Odzwierciedla to, jak bardzo Niemcy są pobudzeni tymi wyborami, które następują w kluczowym momencie dla ich kraju. W ostatniej fazie kampanii odbyło się dziewięć debat telewizyjnych, ale odzwierciedlało to szerokie zainteresowanie publiczności.
Trójpartyjny rząd ustępującego kanclerza Olafa Scholza rozpadł się pod koniec ubiegłego roku. W ciągu 24 godzin po niedzielnych wyborach wszyscy trzej przywódcy oświadczyli, że odchodzą z pierwszej linii polityki.
Lider liberałów ekonomicznych, FDP, był pierwszy. Christian Lindner przewodził swojej partii przez 11 lat.
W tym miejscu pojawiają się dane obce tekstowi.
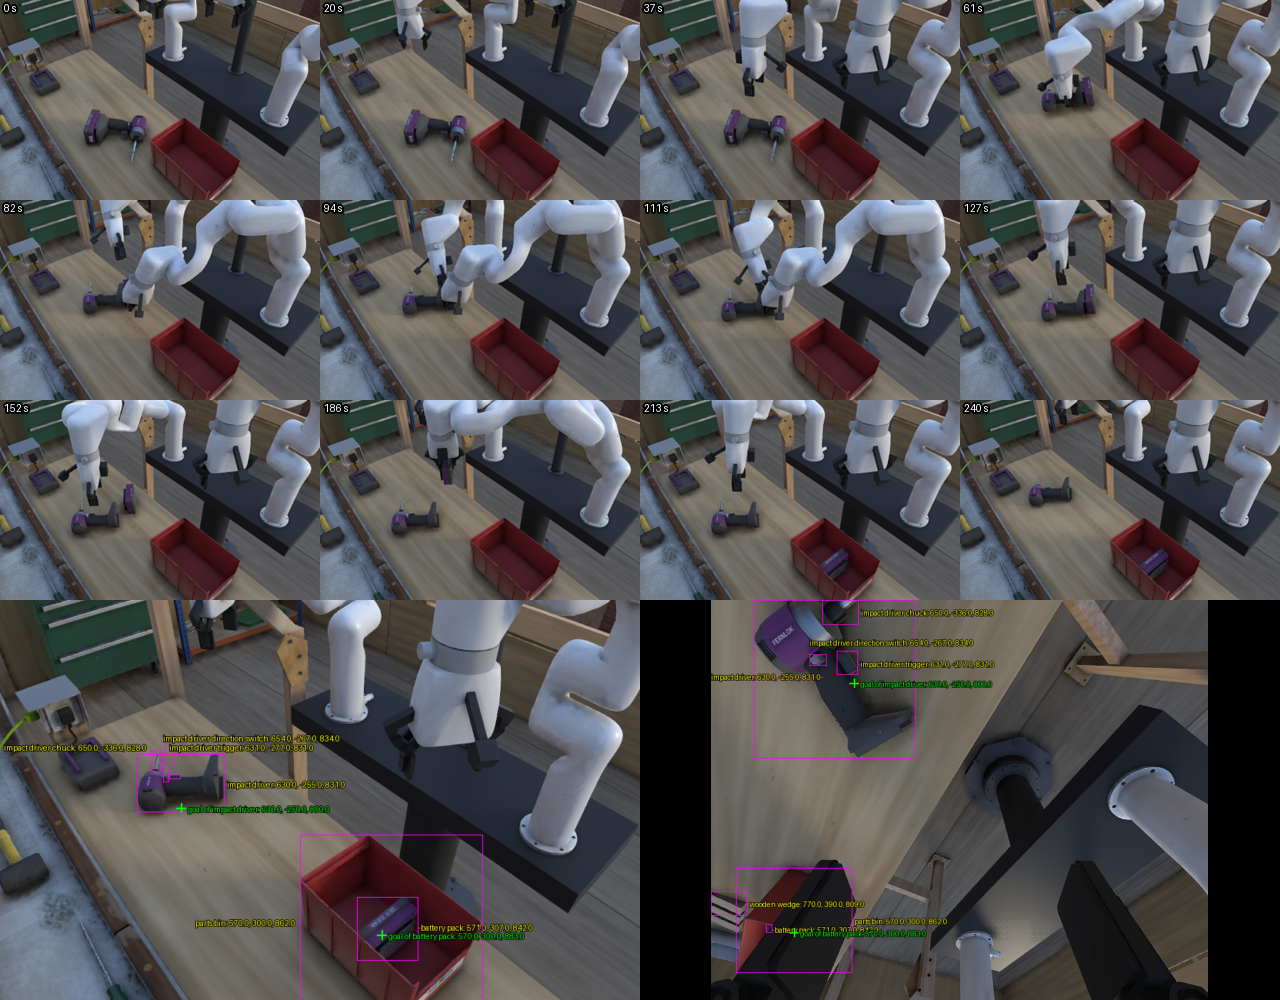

Ale nie udało mu się wybrać żadnego parlamentarzysty, a Lindner powiedział, że po 25 latach odchodzi z polityki.
To właśnie odmowa Lindnera pójścia na kompromis w sprawie zasad dotyczących zadłużenia najpierw doprowadziła do upadku rządu, a następnie do upadku jego partii.
Chociaż Scholz pozostanie na stanowisku kanclerza do czasu utworzenia nowego rządu, nie weźmie udziału w rozmowach koalicyjnych i opuści politykę frontową.
Wiceprzewodniczący Partii Zielonych Robert Habeck również odchodzi z polityki po tym, jak poparcie dla jego partii spadło poniżej 12% w wyborach.
Jeszcze kilka tygodni temu wydawało się, że Partia Lewicy jest skazana na porażkę, aż do momentu, gdy jedna z jej czołowych postaci, Sahra Wagenknecht, założyła wraz z ośmioma innymi posłami własną, bardziej populistyczną partię.
Popularność Wagenknecht, gdy była szefową partii BSW, przez pewien czas rosła, ale ostatecznie spadła tuż poniżej 5-procentowego progu wymaganego do wejścia do parlamentu.
Zupełnie inaczej wyglądała historia Lewicy ( Die Linke ), która powróciła do życia z inspirującą kampanią w mediach społecznościowych.
Heidi Reichinnek, współprzewodnicząca Die Linke, stała się viralem po tym, jak wygłosiła przemówienie, w którym z entuzjazmem broniła zapory przed AfD. Ma teraz 580 000 obserwujących na TikToku, a jej post przyciągnął siedem milionów wyświetleń.
Jej partia zdobyła nieco poniżej 9% głosów.
Według sondaży ARD TV, popularne w sieci filmiki Die Linke przyczyniły się do zdobycia jednej czwartej głosów wśród wyborców w wieku 18-24 lat, a AfD niewiele od nich odstawała, zdobywając 21%.
Alice Weidel była największym hitem w mediach społecznościowych podczas wyborów, większym nawet niż Heidi Reichinnek. Przyciągnęła ponad 935 000 obserwujących na TikToku.
Wśród osób powyżej 35. roku życia zwyciężyli Chrześcijańscy Demokraci, a wśród nich było więcej mężczyzn niż kobiet.